OpenAI's chief revenue officer, Denise Dresser, stated that the company is experiencing "incredible" and accelerating momentum within its enterprise business, addressing recent reports that questioned its revenue and user growth targets. Dresser indicated that revenue from businesses and developers tapping into OpenAI's application programming interface has grown twice as fast with the recent introduction of GPT-5.5 compared to any prior model release. Furthermore, adoption of OpenAI's AI coding tools has broadened, with a 40% increase in non-developer users of Codex in the past month.
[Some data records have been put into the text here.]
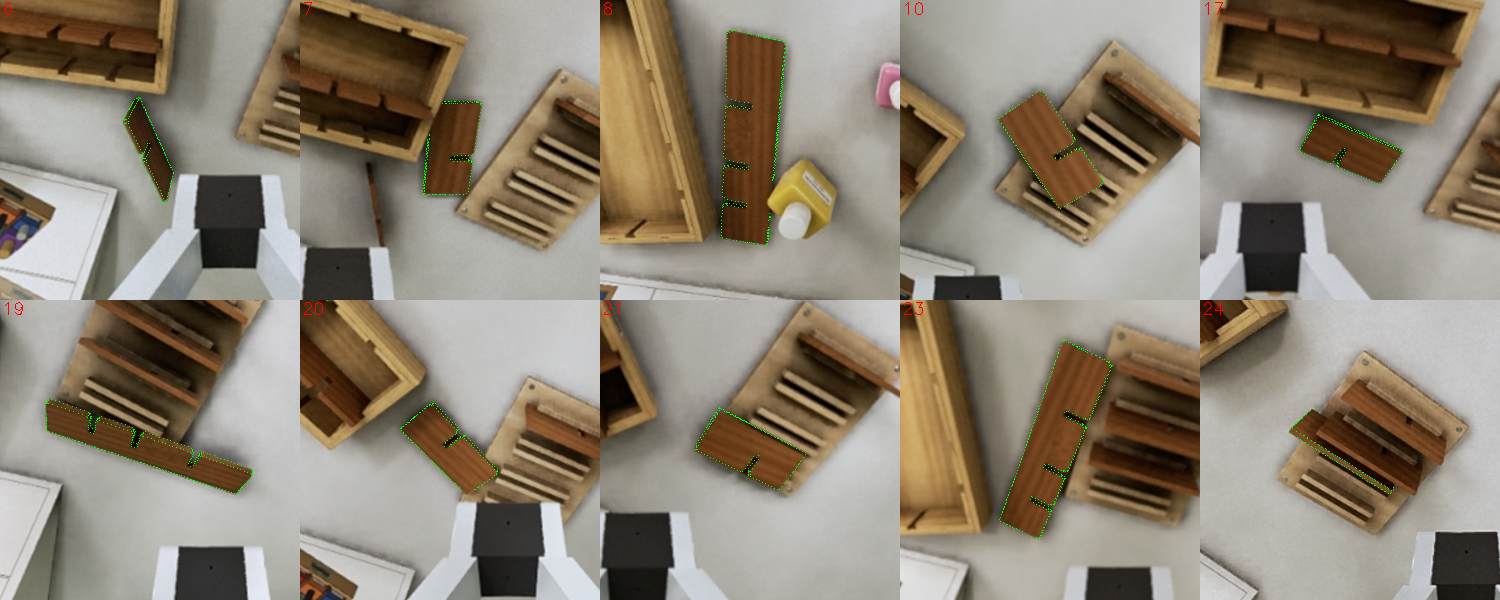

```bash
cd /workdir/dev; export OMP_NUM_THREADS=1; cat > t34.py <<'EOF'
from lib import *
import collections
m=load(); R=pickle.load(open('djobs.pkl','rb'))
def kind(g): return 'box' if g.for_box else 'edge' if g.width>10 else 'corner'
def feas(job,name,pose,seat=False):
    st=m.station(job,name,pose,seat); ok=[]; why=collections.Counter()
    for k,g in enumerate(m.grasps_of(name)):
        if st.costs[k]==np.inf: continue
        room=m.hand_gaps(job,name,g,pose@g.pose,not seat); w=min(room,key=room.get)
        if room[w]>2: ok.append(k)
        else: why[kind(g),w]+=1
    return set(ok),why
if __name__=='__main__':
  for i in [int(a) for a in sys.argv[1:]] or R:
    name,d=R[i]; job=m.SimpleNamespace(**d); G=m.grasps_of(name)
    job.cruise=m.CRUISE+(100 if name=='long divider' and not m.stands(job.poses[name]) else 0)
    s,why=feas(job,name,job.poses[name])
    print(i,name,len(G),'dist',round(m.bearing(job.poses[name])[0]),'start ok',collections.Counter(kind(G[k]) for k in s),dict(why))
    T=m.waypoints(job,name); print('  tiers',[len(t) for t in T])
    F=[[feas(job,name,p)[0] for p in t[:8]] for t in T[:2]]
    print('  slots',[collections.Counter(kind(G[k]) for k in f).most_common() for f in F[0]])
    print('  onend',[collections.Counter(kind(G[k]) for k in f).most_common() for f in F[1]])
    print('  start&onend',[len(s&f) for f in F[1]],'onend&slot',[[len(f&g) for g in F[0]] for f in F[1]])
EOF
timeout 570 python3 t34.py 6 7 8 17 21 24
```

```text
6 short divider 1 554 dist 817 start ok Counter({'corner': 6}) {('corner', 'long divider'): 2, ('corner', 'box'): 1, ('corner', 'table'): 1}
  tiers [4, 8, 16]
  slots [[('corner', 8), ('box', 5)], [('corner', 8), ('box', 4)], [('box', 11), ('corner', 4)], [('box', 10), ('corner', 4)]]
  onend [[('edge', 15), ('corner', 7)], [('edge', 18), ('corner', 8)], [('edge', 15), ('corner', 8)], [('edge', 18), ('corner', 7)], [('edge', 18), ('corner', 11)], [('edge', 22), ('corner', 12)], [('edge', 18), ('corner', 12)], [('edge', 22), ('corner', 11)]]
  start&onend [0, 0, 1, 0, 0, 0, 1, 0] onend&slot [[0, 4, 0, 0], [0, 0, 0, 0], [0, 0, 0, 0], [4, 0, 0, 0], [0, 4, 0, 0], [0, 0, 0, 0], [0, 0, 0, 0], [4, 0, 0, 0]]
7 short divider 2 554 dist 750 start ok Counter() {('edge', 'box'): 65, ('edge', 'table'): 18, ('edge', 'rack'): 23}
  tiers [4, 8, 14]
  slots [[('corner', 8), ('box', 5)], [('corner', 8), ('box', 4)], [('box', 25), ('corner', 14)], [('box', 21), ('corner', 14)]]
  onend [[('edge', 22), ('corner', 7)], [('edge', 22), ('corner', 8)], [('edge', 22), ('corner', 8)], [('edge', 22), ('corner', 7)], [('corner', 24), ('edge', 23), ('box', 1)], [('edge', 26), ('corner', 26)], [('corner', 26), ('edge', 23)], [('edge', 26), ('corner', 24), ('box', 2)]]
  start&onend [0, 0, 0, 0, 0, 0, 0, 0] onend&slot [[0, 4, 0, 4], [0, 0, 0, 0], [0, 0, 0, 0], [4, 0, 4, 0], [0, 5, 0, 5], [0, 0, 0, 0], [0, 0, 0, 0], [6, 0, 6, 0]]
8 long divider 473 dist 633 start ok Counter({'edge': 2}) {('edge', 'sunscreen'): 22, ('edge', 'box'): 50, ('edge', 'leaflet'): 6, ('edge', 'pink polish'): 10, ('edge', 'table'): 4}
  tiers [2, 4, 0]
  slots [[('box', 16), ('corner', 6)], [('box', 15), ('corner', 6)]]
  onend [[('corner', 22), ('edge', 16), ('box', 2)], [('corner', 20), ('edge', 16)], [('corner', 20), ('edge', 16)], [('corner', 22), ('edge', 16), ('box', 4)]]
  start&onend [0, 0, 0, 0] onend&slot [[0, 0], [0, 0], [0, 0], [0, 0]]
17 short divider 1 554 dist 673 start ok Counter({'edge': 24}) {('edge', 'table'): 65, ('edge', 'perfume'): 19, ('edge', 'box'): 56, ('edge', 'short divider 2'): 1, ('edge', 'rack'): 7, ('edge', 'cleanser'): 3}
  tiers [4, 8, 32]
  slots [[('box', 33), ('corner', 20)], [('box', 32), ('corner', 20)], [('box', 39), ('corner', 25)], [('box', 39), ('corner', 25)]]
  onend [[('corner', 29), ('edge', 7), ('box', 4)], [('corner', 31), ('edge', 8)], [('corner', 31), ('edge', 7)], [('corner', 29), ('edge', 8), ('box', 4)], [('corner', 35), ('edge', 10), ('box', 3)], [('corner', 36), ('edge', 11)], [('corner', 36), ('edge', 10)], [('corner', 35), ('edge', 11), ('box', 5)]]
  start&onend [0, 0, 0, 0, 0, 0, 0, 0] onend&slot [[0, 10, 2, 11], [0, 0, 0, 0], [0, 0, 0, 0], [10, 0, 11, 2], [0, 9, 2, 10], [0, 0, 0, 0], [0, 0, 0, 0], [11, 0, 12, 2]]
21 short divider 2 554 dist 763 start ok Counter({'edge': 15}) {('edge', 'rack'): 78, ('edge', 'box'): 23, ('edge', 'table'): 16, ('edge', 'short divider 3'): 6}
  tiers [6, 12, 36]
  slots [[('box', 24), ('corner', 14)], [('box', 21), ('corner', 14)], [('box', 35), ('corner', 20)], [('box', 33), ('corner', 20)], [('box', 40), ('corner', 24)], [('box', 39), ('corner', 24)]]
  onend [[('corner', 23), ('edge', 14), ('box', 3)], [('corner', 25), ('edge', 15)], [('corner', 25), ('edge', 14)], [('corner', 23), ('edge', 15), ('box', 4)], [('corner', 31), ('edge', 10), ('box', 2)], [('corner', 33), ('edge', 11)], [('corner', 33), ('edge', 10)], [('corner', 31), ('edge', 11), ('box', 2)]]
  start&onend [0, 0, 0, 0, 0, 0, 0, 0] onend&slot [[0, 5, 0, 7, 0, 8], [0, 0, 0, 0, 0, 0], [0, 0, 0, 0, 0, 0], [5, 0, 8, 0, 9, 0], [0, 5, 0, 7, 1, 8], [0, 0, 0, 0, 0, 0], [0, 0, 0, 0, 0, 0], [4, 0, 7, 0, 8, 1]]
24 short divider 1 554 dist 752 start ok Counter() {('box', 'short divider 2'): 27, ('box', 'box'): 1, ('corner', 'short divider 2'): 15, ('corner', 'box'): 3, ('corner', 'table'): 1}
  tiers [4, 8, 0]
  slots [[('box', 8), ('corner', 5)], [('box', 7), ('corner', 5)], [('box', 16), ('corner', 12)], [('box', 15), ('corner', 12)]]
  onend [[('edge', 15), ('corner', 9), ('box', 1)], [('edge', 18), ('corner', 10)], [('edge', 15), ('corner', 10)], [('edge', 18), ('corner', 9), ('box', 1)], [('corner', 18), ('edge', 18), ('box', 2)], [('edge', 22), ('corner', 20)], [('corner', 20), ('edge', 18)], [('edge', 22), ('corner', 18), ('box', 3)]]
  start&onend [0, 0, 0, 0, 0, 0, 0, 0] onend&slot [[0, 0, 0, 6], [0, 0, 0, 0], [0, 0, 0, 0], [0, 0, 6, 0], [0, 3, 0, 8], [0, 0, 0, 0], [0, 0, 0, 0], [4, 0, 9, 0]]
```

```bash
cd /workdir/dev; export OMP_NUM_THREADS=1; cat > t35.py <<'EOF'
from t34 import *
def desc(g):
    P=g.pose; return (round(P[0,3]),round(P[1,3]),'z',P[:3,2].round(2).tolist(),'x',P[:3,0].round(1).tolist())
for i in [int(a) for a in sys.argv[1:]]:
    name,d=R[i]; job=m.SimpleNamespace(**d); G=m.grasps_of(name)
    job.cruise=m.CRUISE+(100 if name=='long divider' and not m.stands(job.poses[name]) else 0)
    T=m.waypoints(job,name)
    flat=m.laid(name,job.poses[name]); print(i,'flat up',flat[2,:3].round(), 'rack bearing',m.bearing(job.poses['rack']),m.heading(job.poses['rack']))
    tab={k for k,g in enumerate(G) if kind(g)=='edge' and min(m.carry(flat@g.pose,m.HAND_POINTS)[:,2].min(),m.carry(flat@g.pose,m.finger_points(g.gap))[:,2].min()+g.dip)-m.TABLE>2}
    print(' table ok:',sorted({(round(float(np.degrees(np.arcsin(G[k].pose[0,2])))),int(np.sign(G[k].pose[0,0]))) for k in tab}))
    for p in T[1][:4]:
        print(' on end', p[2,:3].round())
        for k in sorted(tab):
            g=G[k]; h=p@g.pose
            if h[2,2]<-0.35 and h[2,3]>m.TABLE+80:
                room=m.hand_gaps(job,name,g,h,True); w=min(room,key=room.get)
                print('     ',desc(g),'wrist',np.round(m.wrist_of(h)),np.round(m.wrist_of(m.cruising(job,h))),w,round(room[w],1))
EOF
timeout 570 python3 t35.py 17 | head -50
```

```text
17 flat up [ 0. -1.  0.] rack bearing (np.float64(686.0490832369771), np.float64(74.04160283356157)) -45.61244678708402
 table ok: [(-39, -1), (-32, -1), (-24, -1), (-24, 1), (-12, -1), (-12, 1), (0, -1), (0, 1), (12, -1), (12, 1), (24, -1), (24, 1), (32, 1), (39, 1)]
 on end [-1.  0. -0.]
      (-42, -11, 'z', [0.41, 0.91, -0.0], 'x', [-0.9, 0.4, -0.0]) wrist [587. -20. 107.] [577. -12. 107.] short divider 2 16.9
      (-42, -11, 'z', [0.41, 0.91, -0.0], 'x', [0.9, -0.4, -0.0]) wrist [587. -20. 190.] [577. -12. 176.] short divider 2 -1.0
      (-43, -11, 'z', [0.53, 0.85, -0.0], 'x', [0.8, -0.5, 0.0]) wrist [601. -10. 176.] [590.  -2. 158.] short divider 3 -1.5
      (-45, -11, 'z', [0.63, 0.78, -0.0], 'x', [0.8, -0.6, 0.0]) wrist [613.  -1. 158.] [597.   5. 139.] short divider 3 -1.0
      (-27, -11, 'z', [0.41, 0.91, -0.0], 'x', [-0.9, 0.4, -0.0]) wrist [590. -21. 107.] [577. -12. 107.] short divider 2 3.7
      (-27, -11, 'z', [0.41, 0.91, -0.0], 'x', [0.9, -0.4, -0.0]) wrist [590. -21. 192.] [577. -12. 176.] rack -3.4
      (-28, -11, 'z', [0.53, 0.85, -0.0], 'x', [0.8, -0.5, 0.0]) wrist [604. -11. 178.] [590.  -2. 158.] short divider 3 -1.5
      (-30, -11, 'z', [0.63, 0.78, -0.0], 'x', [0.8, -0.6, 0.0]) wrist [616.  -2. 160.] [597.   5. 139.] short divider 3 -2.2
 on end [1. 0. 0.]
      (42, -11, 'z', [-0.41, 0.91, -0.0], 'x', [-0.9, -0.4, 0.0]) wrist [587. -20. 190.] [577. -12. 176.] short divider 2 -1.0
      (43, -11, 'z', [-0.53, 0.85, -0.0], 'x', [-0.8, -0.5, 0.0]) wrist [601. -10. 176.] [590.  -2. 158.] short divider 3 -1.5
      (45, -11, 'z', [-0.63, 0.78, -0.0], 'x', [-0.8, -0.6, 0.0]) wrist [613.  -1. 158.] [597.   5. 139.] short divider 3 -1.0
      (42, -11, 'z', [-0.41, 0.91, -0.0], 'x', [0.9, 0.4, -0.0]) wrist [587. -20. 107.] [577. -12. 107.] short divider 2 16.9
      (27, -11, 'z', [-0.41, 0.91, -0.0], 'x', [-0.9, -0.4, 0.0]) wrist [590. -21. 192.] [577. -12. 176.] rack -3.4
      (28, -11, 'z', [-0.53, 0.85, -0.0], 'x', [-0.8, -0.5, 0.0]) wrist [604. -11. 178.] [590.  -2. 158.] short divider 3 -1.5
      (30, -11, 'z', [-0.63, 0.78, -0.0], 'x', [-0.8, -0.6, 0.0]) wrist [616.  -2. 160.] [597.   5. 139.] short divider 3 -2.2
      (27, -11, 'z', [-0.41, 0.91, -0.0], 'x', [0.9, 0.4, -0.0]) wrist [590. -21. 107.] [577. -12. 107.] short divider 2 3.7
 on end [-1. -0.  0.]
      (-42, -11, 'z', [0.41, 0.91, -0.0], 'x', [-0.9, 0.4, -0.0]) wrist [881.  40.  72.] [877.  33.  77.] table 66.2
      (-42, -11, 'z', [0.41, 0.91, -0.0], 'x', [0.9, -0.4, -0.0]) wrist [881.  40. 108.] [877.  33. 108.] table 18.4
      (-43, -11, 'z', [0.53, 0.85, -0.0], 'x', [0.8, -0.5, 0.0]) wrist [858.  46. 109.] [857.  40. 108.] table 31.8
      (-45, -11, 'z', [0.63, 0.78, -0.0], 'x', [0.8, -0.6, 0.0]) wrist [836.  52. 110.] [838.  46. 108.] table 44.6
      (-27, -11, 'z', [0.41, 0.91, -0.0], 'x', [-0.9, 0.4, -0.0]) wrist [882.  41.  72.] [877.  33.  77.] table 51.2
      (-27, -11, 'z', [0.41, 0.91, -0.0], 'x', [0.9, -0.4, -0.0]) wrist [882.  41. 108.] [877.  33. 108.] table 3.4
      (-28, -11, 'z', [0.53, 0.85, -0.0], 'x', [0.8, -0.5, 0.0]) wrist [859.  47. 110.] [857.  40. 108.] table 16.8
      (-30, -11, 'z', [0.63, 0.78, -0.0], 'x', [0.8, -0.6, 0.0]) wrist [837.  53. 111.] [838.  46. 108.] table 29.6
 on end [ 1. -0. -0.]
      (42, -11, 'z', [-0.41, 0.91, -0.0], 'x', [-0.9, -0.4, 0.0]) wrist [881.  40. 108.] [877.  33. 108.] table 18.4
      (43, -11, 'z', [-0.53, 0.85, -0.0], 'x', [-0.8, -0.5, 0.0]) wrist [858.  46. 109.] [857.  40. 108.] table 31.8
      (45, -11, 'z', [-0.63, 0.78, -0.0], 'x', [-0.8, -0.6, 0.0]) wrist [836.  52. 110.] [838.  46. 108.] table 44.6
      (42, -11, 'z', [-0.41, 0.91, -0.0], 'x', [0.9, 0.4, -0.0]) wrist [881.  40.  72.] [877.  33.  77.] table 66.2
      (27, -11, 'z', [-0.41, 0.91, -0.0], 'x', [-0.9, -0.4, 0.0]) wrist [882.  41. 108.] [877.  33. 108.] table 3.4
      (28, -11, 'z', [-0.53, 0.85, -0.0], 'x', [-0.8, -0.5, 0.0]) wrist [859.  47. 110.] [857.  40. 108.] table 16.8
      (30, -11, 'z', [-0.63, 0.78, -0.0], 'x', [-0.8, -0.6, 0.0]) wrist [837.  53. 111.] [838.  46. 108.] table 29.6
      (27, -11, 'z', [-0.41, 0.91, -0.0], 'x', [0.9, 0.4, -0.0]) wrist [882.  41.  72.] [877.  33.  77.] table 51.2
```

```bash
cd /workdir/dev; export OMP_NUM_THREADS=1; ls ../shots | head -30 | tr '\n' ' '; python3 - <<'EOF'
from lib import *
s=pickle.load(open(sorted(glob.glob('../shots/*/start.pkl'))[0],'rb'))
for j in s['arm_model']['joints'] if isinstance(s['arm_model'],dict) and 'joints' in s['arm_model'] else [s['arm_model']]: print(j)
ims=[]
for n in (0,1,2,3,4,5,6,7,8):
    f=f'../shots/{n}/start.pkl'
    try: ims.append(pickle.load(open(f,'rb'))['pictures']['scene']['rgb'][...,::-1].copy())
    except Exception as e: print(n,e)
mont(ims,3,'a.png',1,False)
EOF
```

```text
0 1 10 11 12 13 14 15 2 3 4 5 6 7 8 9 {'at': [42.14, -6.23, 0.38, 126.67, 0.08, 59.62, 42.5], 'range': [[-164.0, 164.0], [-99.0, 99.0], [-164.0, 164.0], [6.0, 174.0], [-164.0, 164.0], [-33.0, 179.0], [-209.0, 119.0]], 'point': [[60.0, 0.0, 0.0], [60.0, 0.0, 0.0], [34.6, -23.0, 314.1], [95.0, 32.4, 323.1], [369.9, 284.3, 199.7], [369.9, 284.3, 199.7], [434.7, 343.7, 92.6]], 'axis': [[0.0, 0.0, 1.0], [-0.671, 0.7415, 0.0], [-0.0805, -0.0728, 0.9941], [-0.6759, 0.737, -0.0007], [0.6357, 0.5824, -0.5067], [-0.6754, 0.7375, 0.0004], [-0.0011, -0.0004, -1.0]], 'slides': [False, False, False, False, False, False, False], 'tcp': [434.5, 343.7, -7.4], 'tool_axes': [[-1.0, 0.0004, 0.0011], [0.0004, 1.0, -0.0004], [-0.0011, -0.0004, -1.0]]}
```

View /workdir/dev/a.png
Following its initial consumer success with ChatGPT, OpenAI is strategically shifting its focus to balance its revenue streams. The company now aims for its revenue to be evenly split between consumer and enterprise clients by the end of the year. Dresser, who previously held executive roles at Slack and Salesforce, emphasizes a strong customer-centric approach, drawing lessons from her experience in building legendary customer-focused companies. This philosophy guides OpenAI's efforts to meet the evolving needs and ambitions of its enterprise clients.
To meet the escalating demand for AI transformation, OpenAI is forging new partnerships and expanding its ecosystem. This includes collaborating with consulting firms and exploring joint ventures with private equity companies to boost AI software adoption. While Microsoft remains its premier cloud partner, OpenAI has broadened its model availability to platforms like Amazon's Bedrock, responding to enterprise needs for flexibility and integration within their existing environments. Dresser noted that initial demand for models on Bedrock has been "incredible," even during the beta phase.